How to use Kubectl to manage your cluster

kubectl kubernetes Aug 31, 2020

If you are reading about Kubernetes or learning about it you should already be familiar with the Kubectl command. If not completely but somewhere at basic level maybe. Kubernetes is an open-sourced tool which is originally developed by Google and used for automatic deployment and auto-scaling the containerized applications. In this post we will read about kubectl and how it is use to manage Kubernetes cluster.

What is kubectl?

It is a powerful command line tool that is used for running commands against Kubernetes clusters. It interacts with the Kubernetes API and its shared state to deploy and manage applications on the Kubernetes cluster.

How to install and setup kubectl?

There are various ways to install kubectl to your system. One by downloading binary to your OS and make it executable and install it(specifially for windows). The other way is to clone the source code from Github and build the tool using source for reference you can check Readme file.
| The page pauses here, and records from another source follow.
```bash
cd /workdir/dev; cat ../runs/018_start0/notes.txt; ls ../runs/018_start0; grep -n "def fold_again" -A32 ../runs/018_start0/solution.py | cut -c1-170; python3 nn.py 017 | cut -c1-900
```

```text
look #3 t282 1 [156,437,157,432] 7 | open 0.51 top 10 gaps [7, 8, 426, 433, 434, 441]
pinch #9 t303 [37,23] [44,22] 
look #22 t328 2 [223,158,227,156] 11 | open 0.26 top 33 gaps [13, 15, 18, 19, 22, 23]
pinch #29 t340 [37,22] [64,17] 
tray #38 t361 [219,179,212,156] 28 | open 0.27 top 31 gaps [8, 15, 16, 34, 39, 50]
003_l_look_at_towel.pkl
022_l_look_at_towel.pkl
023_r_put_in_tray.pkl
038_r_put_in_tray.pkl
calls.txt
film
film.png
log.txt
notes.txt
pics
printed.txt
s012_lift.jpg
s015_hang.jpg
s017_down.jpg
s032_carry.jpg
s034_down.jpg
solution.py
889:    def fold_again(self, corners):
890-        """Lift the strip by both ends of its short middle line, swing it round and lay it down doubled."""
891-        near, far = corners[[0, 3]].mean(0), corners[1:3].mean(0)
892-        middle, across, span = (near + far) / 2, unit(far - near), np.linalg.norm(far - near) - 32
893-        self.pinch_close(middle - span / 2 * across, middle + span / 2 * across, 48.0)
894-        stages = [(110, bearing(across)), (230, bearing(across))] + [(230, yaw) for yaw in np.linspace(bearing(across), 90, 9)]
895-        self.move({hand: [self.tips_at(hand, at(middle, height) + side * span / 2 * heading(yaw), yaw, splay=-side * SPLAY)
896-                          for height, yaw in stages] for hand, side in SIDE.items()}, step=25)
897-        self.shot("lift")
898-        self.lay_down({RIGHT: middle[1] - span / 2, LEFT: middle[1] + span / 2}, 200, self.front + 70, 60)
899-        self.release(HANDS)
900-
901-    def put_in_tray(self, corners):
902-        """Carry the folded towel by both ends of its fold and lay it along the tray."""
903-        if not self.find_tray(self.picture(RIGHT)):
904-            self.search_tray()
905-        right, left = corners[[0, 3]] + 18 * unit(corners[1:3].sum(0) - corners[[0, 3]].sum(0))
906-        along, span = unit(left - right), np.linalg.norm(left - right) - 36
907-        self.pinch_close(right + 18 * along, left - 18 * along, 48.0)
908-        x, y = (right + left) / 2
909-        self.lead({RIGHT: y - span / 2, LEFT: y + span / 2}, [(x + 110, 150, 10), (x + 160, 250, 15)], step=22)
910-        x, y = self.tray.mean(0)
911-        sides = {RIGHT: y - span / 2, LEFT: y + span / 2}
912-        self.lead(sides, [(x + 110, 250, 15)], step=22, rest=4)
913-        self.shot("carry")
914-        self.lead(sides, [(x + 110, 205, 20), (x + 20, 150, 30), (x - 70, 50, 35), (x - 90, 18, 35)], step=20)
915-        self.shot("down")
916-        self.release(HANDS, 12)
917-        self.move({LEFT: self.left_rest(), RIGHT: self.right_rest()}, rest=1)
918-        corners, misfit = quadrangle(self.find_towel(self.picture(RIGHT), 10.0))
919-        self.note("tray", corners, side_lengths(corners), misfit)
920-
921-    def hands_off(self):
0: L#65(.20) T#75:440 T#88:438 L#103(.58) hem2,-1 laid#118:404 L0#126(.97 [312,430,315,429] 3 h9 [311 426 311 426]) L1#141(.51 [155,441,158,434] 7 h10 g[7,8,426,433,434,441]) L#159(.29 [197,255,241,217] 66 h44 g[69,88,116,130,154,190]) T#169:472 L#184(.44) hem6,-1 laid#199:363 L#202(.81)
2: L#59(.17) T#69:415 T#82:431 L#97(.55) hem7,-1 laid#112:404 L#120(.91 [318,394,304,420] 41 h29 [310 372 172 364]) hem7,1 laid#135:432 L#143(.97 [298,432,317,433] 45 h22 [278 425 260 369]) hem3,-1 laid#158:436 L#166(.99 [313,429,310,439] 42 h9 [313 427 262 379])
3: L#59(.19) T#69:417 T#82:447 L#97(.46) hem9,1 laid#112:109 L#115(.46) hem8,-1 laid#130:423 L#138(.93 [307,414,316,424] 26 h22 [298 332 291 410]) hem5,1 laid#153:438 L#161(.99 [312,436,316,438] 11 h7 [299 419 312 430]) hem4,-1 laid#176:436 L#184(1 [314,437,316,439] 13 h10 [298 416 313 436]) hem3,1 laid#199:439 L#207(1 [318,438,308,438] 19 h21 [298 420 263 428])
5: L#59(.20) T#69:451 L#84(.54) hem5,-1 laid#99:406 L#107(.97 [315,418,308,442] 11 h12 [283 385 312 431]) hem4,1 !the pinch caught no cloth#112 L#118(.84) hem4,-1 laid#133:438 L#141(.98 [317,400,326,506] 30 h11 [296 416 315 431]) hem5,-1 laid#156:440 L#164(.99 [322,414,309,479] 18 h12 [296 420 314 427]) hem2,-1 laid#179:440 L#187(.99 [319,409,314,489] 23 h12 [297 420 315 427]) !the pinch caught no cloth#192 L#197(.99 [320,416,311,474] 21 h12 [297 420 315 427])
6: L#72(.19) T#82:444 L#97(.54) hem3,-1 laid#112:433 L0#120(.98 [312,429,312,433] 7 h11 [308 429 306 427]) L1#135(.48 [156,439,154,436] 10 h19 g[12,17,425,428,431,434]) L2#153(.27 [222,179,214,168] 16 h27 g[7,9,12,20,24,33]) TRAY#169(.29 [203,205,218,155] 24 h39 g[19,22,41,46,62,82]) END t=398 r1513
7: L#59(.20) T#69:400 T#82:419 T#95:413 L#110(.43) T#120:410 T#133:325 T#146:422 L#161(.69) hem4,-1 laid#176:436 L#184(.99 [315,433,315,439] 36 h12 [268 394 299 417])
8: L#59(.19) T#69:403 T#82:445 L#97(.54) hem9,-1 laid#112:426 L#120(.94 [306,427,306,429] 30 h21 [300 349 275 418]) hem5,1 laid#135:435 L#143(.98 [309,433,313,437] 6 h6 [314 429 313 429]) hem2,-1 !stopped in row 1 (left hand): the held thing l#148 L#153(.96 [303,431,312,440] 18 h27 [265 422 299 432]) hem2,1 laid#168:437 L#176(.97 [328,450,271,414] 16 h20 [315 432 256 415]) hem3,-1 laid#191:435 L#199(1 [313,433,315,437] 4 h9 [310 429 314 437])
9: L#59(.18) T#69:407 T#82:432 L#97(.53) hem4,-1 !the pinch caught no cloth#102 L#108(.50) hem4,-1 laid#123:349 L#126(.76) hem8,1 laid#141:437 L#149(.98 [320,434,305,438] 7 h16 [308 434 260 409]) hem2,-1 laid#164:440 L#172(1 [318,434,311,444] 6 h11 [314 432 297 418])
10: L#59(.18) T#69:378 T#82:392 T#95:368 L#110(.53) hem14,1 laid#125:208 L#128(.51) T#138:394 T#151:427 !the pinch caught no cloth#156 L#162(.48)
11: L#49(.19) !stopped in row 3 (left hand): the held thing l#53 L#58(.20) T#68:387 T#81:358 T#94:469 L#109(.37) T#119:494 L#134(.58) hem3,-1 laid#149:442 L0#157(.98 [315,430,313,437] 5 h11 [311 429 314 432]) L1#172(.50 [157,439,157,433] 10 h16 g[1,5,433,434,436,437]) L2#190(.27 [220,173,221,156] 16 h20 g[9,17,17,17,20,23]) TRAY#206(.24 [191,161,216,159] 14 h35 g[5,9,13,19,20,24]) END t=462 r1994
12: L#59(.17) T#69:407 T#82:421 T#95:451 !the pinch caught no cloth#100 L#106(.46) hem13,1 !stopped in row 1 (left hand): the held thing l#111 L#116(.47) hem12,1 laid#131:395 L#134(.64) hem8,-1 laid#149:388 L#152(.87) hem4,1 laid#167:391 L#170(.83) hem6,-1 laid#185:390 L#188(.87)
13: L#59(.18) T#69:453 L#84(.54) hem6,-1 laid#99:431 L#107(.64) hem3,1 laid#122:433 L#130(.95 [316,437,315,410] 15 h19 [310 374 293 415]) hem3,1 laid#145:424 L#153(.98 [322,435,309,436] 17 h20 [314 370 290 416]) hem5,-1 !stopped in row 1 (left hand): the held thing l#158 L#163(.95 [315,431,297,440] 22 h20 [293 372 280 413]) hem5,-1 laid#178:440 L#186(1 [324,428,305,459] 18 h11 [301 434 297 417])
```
The most preferred and easy way to do this is to download a ready binary file and execute it to install it into your system.

Let’s see how to install kubectl from binary on different OS

  • Firstly, we need to set up Kubernetes cluster that can be easily done using http://stakater.com
  • If you are on Mac or Linux you need to install tools like wget and curl.
  • It would be great if you have a basic knowledge about commands like mv, chmod, curl, export.

Following are the steps to install the latest release of kubectl, this covers installation for Linux, MacOs and windows.

Linux and MacOS:

Download kubectl binary

curl -LO https://storage.googleapis.com/kubernetes-release/release/`curl -s https://storage.googleapis.com/kubernetes-release/release/stable.txt`/bin/darwin/amd64/kubectl

Move the binary to /usr/local/bin/ directory and make it executable.

mv ./kubectl /usr/local/bin/chmod +x /usr/local/bin/kubectl

Make sure /usr/local/bin/ is in your $PATH.

Windows:

For Windows, download the binary from this link and install it like any other normal Windows application.

Verify the Kubectl Configuration

After successful installation run the following command to confirm that Kubectl has been configured properly and check the cluster state.

$ kubectl cluster-infoKubernetes master is running at https://192.168.99.100:8443
To further debug and diagnose cluster problems, use ‘kubectl cluster-info dump’.

If you get a URL response as an output, then congratulations kubectl is configured correctly and ready to use with your cluster. If you get an error from above command you can dump your cluster configuration for further troubleshooting using the following command:

$ kubectl cluster-info dump

To get less content, pipe to head to filter:

$ kubectl cluster-info dump |head
{
 “selfLink”: “/api/v1/nodes”,
 “resourceVersion”: “29495”,
 “Items”: [
 {
 “name”: “minikube”,
 “selfLink”: “/api/v1/nodes/minikube”,
 “uid”: “86b7bd31-e550–11e7–8389–080027320547”,
 “resourceVersion”: “29493”,
 “creationTimestamp”: “2017–12–20T06:39:27Z”,

Now, as we have installed Kubectl, configured it properly now it’s time to enable shell autocompletion for Kubectl commands.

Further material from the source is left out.